Playing with Russia (mini-guide)

ArbogLi

Chieftain
Joined
Apr 25, 2010
Messages
64
Well, I’m gonna tell you my experience with Russia and why I like to play with they.

One good reason is their bonus, which is nothing more than the double of the resources you have of: Iron, Horses and Uranium (say “hello” to my Little Boy xD). So if I only have 2 units of Iron I’ll have 4 and if I find a deposit of 6 my enemies will be able to see my twelve Iron based unit, really painful.

The best way for the Iron use to be this: research until you can build The Great Library and while it ends research Calendar to earn happiness with luxury resources and next go for the Bronze Working, when is over you can have one free technology and it’ll be the Iron Working. Now you can see where in the map is the Iron, create a city near to it and create a interesting army of Swordsmen.

Following this, here come the second “advantage”, the special building of Russia: Krepost. Why is so good? Well, for two reasons:
- One, replace the barracks and give the same exp. (allways better with more exp. units)​
- Two, and here why is better building, reduces the necessary culture to buy a title to the 50% in the city where is build, really good for a quickly expansion.​

So now, with these options we could build a big swordsmen army and expand our frontier really fast conquering our neighbours and with a big empire and a strong army (stronger when you discover the Steel) must be easy reach the future faster than other player and try to wine for Space Race or Diplomatic Victory if you have City State friends. One pint for Russia here!

By the way, if you wanna conquest all your enemies after the Manhattan Project remember that with Russia you have duplicated your Uranium resources, so if you have 4 units you will have really 8, your enemies don’t wanna nukes? Then give them two cups!!

I hope that with this mini-guide you will be able to have a lot of fun with Russia.
 
I frankly found russia bonuses and units useless crap. You dont need more than 4 horsemen, nor more than 4 swordsmen initially. By the time you do you will have plenty duplicates

Cossacks (their special unit) is complete and utter crap. Krepost bonus is the only decent one . Compared to other civs I think Russia has overall one of the weakest bonuses .
 
Agreed... but the Krepost is *very* nice.

I'm very disappointed though with the limited strategic resources. Unit costs and army maintenance costs are so high that the resource limits are almost never binding.

Perhaps the best solution would just be to set all strategic resources to 2.
 
I frankly found russia bonuses and units useless crap. You dont need more than 4 horsemen, nor more than 4 swordsmen initially.
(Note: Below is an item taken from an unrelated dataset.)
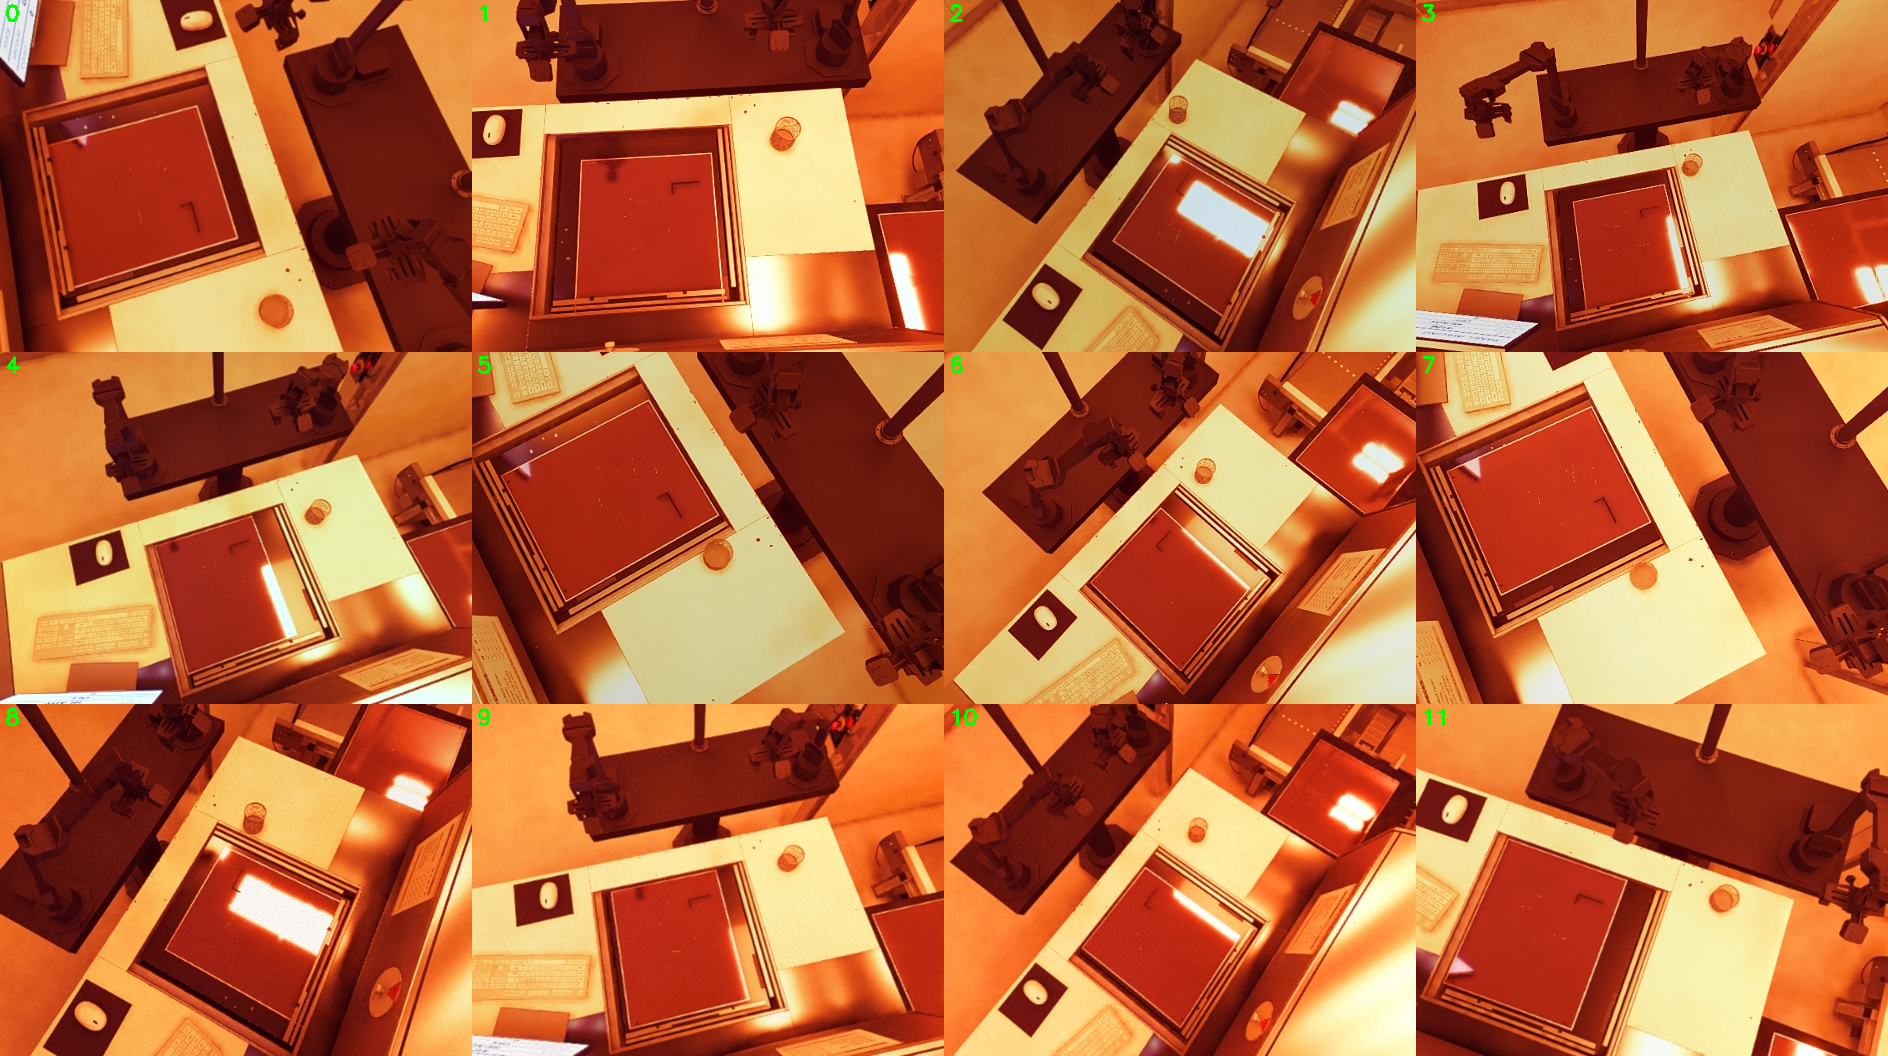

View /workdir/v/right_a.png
By the time you do you will have plenty duplicates

Cossacks (their special unit) is complete and utter crap. Krepost bonus is the only decent one . Compared to other civs I think Russia has overall one of the weakest bonuses .
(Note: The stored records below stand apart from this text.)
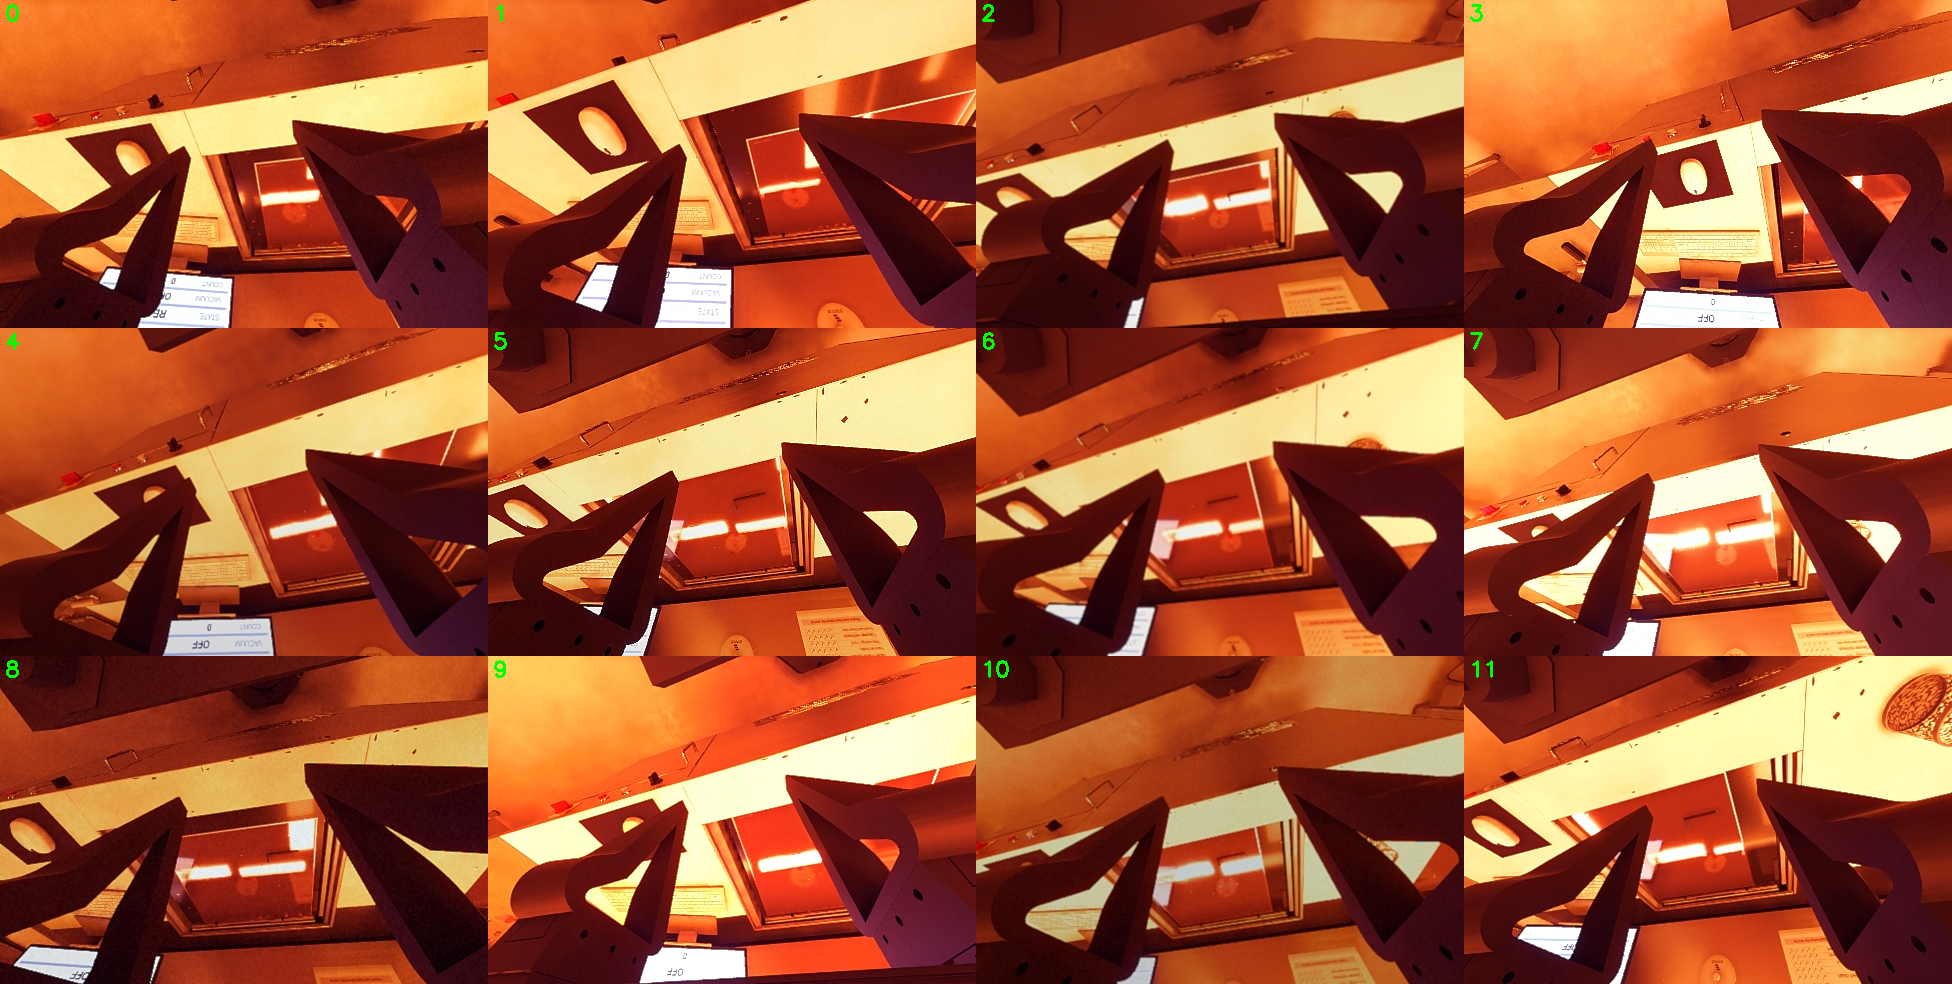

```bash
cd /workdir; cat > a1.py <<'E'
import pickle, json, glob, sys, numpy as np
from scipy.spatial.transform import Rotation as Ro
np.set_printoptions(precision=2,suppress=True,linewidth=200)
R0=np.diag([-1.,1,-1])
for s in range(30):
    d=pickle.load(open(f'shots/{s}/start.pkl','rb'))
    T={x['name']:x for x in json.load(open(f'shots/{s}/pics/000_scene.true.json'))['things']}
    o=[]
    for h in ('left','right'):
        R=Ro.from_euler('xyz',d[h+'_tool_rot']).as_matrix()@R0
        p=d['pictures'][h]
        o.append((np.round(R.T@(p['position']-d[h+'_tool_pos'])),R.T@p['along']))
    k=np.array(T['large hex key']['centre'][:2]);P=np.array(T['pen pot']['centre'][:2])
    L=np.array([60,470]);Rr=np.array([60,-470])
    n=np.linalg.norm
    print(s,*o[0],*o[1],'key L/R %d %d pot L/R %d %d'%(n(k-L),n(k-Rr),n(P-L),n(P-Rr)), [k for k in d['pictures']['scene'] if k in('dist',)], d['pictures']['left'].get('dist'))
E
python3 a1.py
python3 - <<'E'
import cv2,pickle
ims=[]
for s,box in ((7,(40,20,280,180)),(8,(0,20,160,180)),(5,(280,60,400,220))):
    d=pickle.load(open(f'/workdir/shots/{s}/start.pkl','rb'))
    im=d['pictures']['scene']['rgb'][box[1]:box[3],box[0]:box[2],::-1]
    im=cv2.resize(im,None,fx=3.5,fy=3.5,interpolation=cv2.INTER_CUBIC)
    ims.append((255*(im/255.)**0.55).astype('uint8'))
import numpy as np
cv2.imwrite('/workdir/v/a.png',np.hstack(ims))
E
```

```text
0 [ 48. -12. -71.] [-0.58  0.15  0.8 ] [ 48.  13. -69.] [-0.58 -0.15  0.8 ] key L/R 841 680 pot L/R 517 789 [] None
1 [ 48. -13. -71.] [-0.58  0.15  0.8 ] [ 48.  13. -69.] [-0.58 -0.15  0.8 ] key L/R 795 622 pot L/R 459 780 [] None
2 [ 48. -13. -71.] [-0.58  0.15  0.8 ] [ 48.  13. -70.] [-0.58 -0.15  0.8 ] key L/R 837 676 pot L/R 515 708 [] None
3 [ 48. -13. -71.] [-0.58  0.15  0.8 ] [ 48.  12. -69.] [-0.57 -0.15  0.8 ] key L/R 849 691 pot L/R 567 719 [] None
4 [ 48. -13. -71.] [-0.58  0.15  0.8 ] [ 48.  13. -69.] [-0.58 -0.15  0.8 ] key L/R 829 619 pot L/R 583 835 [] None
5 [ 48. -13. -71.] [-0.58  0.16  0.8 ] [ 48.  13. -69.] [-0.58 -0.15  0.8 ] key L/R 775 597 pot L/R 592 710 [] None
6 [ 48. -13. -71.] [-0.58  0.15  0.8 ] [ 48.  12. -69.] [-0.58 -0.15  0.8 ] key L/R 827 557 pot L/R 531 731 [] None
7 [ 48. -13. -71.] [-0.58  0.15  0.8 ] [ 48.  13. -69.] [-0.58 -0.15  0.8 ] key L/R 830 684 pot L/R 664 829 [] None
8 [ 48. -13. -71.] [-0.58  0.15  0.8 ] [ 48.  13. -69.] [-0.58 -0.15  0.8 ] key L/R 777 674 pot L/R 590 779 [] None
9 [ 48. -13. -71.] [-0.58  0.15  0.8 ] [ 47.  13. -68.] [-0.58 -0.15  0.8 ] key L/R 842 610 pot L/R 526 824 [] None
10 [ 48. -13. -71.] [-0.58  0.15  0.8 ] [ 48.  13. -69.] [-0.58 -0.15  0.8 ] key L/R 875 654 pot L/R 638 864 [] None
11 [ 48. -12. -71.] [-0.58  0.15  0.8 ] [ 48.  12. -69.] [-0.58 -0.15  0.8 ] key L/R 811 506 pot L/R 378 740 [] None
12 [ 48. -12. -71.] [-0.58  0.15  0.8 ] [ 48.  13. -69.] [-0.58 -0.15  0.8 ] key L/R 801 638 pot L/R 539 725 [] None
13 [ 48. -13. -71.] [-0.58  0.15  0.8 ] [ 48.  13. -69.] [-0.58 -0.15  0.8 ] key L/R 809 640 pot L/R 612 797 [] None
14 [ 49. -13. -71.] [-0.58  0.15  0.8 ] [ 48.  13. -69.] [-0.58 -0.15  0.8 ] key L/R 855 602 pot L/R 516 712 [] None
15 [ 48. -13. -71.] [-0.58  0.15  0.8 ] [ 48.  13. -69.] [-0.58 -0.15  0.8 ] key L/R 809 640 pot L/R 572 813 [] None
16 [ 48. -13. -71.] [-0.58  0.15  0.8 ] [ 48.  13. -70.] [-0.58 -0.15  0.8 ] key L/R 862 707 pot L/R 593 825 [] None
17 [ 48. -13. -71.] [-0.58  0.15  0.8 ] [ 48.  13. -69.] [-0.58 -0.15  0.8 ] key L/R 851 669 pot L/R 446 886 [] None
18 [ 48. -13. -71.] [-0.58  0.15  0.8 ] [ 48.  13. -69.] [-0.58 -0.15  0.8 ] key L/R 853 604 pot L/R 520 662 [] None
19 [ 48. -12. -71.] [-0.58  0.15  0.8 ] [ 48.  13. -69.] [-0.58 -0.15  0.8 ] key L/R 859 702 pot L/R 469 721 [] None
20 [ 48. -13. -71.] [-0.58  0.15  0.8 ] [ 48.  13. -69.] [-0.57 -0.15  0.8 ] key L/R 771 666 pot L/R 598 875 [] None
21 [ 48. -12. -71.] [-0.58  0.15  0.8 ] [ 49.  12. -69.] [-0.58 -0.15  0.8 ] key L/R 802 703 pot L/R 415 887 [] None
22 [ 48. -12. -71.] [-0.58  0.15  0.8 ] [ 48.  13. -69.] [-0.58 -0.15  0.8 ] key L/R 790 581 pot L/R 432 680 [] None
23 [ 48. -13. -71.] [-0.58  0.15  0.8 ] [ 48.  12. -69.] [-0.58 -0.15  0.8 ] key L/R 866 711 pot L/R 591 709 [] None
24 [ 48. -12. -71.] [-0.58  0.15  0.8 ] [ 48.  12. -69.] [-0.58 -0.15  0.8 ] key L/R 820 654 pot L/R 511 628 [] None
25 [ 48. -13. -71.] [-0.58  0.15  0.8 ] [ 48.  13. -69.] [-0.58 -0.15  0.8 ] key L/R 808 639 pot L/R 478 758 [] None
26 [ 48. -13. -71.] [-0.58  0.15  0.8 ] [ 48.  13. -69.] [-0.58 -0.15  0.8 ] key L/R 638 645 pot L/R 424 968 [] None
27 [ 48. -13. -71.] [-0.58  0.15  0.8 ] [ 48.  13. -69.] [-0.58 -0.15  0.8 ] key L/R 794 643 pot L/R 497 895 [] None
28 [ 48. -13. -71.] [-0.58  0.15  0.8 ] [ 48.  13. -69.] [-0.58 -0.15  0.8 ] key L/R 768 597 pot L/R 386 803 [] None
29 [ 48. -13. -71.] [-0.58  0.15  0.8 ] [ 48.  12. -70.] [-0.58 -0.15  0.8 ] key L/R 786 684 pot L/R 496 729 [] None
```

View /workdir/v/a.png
I find russia to be pretty good actually. I don't care about the double resources, but rather the extra hammer I get at the early stage of the game. You can often find cities with two horses in their borders sometimes three or four.

As stated earlier, the Krepost is awesome. I could care a bit less about the special unit as well, but that goes for several of the civs.

Getting double strategics is a nice bonus of course, but what I really like is the hammers.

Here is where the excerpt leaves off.